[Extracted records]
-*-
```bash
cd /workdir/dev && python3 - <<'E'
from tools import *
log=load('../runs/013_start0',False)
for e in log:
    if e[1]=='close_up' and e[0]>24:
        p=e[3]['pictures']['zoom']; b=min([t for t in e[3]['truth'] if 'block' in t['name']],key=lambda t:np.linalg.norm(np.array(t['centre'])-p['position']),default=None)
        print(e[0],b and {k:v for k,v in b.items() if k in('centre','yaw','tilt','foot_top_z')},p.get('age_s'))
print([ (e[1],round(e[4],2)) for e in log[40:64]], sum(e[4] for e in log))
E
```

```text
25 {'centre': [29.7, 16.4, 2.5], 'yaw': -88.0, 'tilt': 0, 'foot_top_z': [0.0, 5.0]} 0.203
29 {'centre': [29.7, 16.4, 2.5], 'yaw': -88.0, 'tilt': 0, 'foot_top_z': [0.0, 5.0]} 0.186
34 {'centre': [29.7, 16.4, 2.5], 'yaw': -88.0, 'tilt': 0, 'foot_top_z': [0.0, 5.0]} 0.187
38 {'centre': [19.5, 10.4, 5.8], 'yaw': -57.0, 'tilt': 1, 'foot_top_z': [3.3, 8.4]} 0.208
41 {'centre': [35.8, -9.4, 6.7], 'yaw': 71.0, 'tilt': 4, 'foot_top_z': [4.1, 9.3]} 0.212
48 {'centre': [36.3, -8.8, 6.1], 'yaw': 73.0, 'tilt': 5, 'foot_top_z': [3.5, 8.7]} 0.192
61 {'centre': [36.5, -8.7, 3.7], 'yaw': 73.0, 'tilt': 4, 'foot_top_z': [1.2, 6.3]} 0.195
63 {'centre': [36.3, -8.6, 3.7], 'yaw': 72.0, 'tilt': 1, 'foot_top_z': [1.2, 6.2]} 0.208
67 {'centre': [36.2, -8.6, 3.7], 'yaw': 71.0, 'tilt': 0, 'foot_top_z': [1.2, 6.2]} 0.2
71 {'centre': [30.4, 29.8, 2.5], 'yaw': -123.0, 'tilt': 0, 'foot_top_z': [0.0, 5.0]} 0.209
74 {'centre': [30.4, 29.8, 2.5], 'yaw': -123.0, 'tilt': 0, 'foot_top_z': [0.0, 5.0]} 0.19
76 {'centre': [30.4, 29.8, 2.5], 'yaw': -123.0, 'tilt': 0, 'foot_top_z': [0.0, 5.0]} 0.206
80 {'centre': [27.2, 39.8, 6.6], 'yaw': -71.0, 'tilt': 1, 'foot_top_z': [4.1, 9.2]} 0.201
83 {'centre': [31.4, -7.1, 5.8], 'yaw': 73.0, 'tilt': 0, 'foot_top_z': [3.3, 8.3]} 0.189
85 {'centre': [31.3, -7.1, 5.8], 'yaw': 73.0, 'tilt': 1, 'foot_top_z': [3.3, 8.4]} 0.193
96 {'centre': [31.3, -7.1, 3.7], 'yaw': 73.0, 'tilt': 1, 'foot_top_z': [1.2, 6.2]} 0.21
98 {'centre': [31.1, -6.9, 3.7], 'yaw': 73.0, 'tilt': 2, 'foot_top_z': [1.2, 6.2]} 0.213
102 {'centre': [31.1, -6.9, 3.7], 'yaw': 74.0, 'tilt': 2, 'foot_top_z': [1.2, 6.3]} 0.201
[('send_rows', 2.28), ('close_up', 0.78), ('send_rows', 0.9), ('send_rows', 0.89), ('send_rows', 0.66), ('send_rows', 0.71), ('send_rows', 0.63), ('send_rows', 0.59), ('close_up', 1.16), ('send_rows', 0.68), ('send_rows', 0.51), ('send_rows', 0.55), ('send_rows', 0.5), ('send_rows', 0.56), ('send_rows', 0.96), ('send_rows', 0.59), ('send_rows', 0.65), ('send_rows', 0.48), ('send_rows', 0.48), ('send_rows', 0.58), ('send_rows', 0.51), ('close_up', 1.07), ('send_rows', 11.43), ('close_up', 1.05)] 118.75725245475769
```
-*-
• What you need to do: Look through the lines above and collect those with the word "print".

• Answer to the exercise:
        print(e[0],b and {k:v for k,v in b.items() if k in('centre','yaw','tilt','foot_top_z')},p.get('age_s'))
print([ (e[1],round(e[4],2)) for e in log[40:64]], sum(e[4] for e in log))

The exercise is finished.